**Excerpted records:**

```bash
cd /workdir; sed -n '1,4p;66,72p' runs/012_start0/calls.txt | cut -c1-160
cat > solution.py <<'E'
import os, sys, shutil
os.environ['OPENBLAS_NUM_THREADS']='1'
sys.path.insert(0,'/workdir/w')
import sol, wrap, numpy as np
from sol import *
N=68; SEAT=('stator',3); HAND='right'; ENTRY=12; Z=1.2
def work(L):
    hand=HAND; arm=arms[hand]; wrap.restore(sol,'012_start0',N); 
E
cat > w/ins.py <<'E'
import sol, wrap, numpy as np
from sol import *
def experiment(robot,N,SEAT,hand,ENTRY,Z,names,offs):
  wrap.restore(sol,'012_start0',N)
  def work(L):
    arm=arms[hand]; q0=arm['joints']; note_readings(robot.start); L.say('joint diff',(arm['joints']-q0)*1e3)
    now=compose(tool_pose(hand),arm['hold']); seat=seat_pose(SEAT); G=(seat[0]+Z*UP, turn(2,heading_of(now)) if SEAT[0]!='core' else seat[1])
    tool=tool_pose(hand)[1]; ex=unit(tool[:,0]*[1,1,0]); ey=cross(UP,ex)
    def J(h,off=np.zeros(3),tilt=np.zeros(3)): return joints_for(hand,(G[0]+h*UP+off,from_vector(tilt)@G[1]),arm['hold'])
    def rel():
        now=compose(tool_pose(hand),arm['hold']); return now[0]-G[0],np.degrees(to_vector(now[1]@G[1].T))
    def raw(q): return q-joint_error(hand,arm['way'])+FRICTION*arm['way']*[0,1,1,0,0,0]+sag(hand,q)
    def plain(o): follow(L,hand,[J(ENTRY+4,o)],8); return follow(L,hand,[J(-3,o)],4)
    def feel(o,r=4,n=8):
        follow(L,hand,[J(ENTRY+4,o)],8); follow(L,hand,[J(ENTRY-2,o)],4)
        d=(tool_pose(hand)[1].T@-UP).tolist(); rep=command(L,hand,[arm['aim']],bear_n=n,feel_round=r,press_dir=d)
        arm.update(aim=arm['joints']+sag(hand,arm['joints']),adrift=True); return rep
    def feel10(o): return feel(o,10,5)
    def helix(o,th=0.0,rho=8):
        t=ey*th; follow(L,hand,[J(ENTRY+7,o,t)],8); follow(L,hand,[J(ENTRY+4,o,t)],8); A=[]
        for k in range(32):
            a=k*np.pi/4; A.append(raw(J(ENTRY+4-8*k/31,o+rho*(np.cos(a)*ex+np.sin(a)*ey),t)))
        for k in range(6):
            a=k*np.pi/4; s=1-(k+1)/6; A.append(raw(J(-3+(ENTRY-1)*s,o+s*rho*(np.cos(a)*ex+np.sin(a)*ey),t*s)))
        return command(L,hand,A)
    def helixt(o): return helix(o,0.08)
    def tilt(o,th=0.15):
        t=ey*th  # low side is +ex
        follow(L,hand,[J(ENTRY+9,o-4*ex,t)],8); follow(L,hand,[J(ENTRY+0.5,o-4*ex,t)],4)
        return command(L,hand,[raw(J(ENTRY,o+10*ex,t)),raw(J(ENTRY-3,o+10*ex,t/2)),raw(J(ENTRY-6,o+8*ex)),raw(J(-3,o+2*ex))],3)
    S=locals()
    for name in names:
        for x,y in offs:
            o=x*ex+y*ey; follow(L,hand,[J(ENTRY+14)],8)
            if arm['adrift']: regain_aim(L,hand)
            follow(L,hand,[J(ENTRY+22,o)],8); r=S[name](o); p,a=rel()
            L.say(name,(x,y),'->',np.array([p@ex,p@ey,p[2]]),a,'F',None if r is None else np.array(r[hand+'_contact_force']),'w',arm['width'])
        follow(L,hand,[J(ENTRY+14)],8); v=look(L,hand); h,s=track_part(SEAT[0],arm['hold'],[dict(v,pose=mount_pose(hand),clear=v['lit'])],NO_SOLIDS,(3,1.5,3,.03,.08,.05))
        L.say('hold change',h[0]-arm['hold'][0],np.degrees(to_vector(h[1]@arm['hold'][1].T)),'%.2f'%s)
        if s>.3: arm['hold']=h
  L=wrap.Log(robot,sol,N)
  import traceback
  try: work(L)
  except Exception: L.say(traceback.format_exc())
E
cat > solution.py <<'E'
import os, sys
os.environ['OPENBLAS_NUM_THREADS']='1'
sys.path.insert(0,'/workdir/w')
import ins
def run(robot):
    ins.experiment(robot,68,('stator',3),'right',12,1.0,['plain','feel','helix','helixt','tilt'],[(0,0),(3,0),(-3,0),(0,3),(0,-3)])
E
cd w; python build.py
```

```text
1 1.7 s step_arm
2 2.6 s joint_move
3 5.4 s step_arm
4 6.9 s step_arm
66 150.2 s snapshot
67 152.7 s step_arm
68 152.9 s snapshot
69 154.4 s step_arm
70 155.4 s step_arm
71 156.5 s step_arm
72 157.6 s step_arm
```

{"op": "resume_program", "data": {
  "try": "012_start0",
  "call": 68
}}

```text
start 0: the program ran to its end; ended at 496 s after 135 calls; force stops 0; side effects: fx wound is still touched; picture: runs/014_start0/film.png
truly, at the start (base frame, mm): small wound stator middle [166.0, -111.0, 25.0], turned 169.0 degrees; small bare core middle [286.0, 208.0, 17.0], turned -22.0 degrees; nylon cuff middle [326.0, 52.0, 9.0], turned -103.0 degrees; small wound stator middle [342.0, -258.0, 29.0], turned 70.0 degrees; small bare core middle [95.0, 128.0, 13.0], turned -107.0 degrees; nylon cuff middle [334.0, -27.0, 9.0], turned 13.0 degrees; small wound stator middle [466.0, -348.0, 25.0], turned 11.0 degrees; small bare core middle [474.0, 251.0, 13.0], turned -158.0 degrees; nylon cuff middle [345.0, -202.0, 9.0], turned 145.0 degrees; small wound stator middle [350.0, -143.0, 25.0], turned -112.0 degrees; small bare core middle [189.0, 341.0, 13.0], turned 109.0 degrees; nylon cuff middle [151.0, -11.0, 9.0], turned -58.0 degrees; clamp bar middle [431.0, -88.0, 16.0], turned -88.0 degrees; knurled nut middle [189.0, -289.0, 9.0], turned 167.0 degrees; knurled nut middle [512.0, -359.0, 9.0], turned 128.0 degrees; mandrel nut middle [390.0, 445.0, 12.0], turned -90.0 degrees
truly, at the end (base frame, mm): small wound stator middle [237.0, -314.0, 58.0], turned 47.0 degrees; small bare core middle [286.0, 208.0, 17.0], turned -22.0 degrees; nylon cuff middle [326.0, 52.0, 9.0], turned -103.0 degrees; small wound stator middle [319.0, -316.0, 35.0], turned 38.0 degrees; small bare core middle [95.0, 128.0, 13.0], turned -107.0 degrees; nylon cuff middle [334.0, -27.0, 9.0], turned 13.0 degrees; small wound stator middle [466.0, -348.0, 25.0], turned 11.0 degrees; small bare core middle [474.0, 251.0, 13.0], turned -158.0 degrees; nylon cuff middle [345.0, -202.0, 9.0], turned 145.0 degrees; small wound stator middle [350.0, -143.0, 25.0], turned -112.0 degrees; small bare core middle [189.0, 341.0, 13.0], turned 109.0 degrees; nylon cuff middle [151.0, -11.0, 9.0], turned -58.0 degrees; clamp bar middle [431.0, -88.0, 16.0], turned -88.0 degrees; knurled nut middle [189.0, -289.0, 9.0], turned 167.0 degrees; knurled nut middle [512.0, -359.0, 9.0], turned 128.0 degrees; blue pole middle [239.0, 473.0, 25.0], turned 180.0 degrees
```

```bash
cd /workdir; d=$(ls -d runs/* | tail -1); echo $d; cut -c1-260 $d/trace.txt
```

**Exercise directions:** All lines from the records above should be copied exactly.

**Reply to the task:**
```bash
cd /workdir; sed -n '1,4p;66,72p' runs/012_start0/calls.txt | cut -c1-160
cat > solution.py <<'E'
import os, sys, shutil
os.environ['OPENBLAS_NUM_THREADS']='1'
sys.path.insert(0,'/workdir/w')
import sol, wrap, numpy as np
from sol import *
N=68; SEAT=('stator',3); HAND='right'; ENTRY=12; Z=1.2
def work(L):
    hand=HAND; arm=arms[hand]; wrap.restore(sol,'012_start0',N); 
E
cat > w/ins.py <<'E'
import sol, wrap, numpy as np
from sol import *
def experiment(robot,N,SEAT,hand,ENTRY,Z,names,offs):
  wrap.restore(sol,'012_start0',N)
  def work(L):
    arm=arms[hand]; q0=arm['joints']; note_readings(robot.start); L.say('joint diff',(arm['joints']-q0)*1e3)
    now=compose(tool_pose(hand),arm['hold']); seat=seat_pose(SEAT); G=(seat[0]+Z*UP, turn(2,heading_of(now)) if SEAT[0]!='core' else seat[1])
    tool=tool_pose(hand)[1]; ex=unit(tool[:,0]*[1,1,0]); ey=cross(UP,ex)
    def J(h,off=np.zeros(3),tilt=np.zeros(3)): return joints_for(hand,(G[0]+h*UP+off,from_vector(tilt)@G[1]),arm['hold'])
    def rel():
        now=compose(tool_pose(hand),arm['hold']); return now[0]-G[0],np.degrees(to_vector(now[1]@G[1].T))
    def raw(q): return q-joint_error(hand,arm['way'])+FRICTION*arm['way']*[0,1,1,0,0,0]+sag(hand,q)
    def plain(o): follow(L,hand,[J(ENTRY+4,o)],8); return follow(L,hand,[J(-3,o)],4)
    def feel(o,r=4,n=8):
        follow(L,hand,[J(ENTRY+4,o)],8); follow(L,hand,[J(ENTRY-2,o)],4)
        d=(tool_pose(hand)[1].T@-UP).tolist(); rep=command(L,hand,[arm['aim']],bear_n=n,feel_round=r,press_dir=d)
        arm.update(aim=arm['joints']+sag(hand,arm['joints']),adrift=True); return rep
    def feel10(o): return feel(o,10,5)
    def helix(o,th=0.0,rho=8):
        t=ey*th; follow(L,hand,[J(ENTRY+7,o,t)],8); follow(L,hand,[J(ENTRY+4,o,t)],8); A=[]
        for k in range(32):
            a=k*np.pi/4; A.append(raw(J(ENTRY+4-8*k/31,o+rho*(np.cos(a)*ex+np.sin(a)*ey),t)))
        for k in range(6):
            a=k*np.pi/4; s=1-(k+1)/6; A.append(raw(J(-3+(ENTRY-1)*s,o+s*rho*(np.cos(a)*ex+np.sin(a)*ey),t*s)))
        return command(L,hand,A)
    def helixt(o): return helix(o,0.08)
    def tilt(o,th=0.15):
        t=ey*th  # low side is +ex
        follow(L,hand,[J(ENTRY+9,o-4*ex,t)],8); follow(L,hand,[J(ENTRY+0.5,o-4*ex,t)],4)
        return command(L,hand,[raw(J(ENTRY,o+10*ex,t)),raw(J(ENTRY-3,o+10*ex,t/2)),raw(J(ENTRY-6,o+8*ex)),raw(J(-3,o+2*ex))],3)
    S=locals()
    for name in names:
        for x,y in offs:
            o=x*ex+y*ey; follow(L,hand,[J(ENTRY+14)],8)
            if arm['adrift']: regain_aim(L,hand)
            follow(L,hand,[J(ENTRY+22,o)],8); r=S[name](o); p,a=rel()
            L.say(name,(x,y),'->',np.array([p@ex,p@ey,p[2]]),a,'F',None if r is None else np.array(r[hand+'_contact_force']),'w',arm['width'])
        follow(L,hand,[J(ENTRY+14)],8); v=look(L,hand); h,s=track_part(SEAT[0],arm['hold'],[dict(v,pose=mount_pose(hand),clear=v['lit'])],NO_SOLIDS,(3,1.5,3,.03,.08,.05))
        L.say('hold change',h[0]-arm['hold'][0],np.degrees(to_vector(h[1]@arm['hold'][1].T)),'%.2f'%s)
        if s>.3: arm['hold']=h
  L=wrap.Log(robot,sol,N)
  import traceback
  try: work(L)
  except Exception: L.say(traceback.format_exc())
E
cat > solution.py <<'E'
import os, sys
os.environ['OPENBLAS_NUM_THREADS']='1'
sys.path.insert(0,'/workdir/w')
import ins
def run(robot):
    ins.experiment(robot,68,('stator',3),'right',12,1.0,['plain','feel','helix','helixt','tilt'],[(0,0),(3,0),(-3,0),(0,3),(0,-3)])
E
cd w; python build.py
```

```text
1 1.7 s step_arm
2 2.6 s joint_move
3 5.4 s step_arm
4 6.9 s step_arm
66 150.2 s snapshot
67 152.7 s step_arm
68 152.9 s snapshot
69 154.4 s step_arm
70 155.4 s step_arm
71 156.5 s step_arm
72 157.6 s step_arm
```

{"op": "resume_program", "data": {
  "try": "012_start0",
  "call": 68
}}

```text
start 0: the program ran to its end; ended at 496 s after 135 calls; force stops 0; side effects: fx wound is still touched; picture: runs/014_start0/film.png
truly, at the start (base frame, mm): small wound stator middle [166.0, -111.0, 25.0], turned 169.0 degrees; small bare core middle [286.0, 208.0, 17.0], turned -22.0 degrees; nylon cuff middle [326.0, 52.0, 9.0], turned -103.0 degrees; small wound stator middle [342.0, -258.0, 29.0], turned 70.0 degrees; small bare core middle [95.0, 128.0, 13.0], turned -107.0 degrees; nylon cuff middle [334.0, -27.0, 9.0], turned 13.0 degrees; small wound stator middle [466.0, -348.0, 25.0], turned 11.0 degrees; small bare core middle [474.0, 251.0, 13.0], turned -158.0 degrees; nylon cuff middle [345.0, -202.0, 9.0], turned 145.0 degrees; small wound stator middle [350.0, -143.0, 25.0], turned -112.0 degrees; small bare core middle [189.0, 341.0, 13.0], turned 109.0 degrees; nylon cuff middle [151.0, -11.0, 9.0], turned -58.0 degrees; clamp bar middle [431.0, -88.0, 16.0], turned -88.0 degrees; knurled nut middle [189.0, -289.0, 9.0], turned 167.0 degrees; knurled nut middle [512.0, -359.0, 9.0], turned 128.0 degrees; mandrel nut middle [390.0, 445.0, 12.0], turned -90.0 degrees
truly, at the end (base frame, mm): small wound stator middle [237.0, -314.0, 58.0], turned 47.0 degrees; small bare core middle [286.0, 208.0, 17.0], turned -22.0 degrees; nylon cuff middle [326.0, 52.0, 9.0], turned -103.0 degrees; small wound stator middle [319.0, -316.0, 35.0], turned 38.0 degrees; small bare core middle [95.0, 128.0, 13.0], turned -107.0 degrees; nylon cuff middle [334.0, -27.0, 9.0], turned 13.0 degrees; small wound stator middle [466.0, -348.0, 25.0], turned 11.0 degrees; small bare core middle [474.0, 251.0, 13.0], turned -158.0 degrees; nylon cuff middle [345.0, -202.0, 9.0], turned 145.0 degrees; small wound stator middle [350.0, -143.0, 25.0], turned -112.0 degrees; small bare core middle [189.0, 341.0, 13.0], turned 109.0 degrees; nylon cuff middle [151.0, -11.0, 9.0], turned -58.0 degrees; clamp bar middle [431.0, -88.0, 16.0], turned -88.0 degrees; knurled nut middle [189.0, -289.0, 9.0], turned 167.0 degrees; knurled nut middle [512.0, -359.0, 9.0], turned 128.0 degrees; blue pole middle [239.0, 473.0, 25.0], turned 180.0 degrees
```

```bash
cd /workdir; d=$(ls -d runs/* | tail -1); echo $d; cut -c1-260 $d/trace.txt
```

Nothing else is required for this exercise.